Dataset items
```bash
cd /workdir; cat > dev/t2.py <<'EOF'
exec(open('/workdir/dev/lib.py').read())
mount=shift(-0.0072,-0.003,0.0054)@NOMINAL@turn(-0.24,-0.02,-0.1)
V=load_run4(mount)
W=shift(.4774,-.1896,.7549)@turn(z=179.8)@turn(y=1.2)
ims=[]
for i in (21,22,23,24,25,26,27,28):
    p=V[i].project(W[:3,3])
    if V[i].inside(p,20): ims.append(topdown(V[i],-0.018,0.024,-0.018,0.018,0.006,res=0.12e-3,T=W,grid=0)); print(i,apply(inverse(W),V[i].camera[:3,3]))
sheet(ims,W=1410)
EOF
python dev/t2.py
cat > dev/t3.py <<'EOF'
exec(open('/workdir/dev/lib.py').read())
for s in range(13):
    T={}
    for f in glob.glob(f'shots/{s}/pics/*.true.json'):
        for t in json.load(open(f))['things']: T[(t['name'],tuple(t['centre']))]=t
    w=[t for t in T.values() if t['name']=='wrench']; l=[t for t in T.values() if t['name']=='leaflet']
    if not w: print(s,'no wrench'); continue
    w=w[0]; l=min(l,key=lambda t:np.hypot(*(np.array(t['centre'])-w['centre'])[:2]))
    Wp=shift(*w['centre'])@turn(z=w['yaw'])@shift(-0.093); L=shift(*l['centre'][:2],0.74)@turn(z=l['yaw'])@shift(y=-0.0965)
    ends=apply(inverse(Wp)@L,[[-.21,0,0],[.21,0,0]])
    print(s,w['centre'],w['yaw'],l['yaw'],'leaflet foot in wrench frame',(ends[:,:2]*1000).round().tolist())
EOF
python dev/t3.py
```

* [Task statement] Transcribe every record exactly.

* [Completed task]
```bash
cd /workdir; cat > dev/t2.py <<'EOF'
exec(open('/workdir/dev/lib.py').read())
mount=shift(-0.0072,-0.003,0.0054)@NOMINAL@turn(-0.24,-0.02,-0.1)
V=load_run4(mount)
W=shift(.4774,-.1896,.7549)@turn(z=179.8)@turn(y=1.2)
ims=[]
for i in (21,22,23,24,25,26,27,28):
    p=V[i].project(W[:3,3])
    if V[i].inside(p,20): ims.append(topdown(V[i],-0.018,0.024,-0.018,0.018,0.006,res=0.12e-3,T=W,grid=0)); print(i,apply(inverse(W),V[i].camera[:3,3]))
sheet(ims,W=1410)
EOF
python dev/t2.py
cat > dev/t3.py <<'EOF'
exec(open('/workdir/dev/lib.py').read())
for s in range(13):
    T={}
    for f in glob.glob(f'shots/{s}/pics/*.true.json'):
        for t in json.load(open(f))['things']: T[(t['name'],tuple(t['centre']))]=t
    w=[t for t in T.values() if t['name']=='wrench']; l=[t for t in T.values() if t['name']=='leaflet']
    if not w: print(s,'no wrench'); continue
    w=w[0]; l=min(l,key=lambda t:np.hypot(*(np.array(t['centre'])-w['centre'])[:2]))
    Wp=shift(*w['centre'])@turn(z=w['yaw'])@shift(-0.093); L=shift(*l['centre'][:2],0.74)@turn(z=l['yaw'])@shift(y=-0.0965)
    ends=apply(inverse(Wp)@L,[[-.21,0,0],[.21,0,0]])
    print(s,w['centre'],w['yaw'],l['yaw'],'leaflet foot in wrench frame',(ends[:,:2]*1000).round().tolist())
EOF
python dev/t3.py
```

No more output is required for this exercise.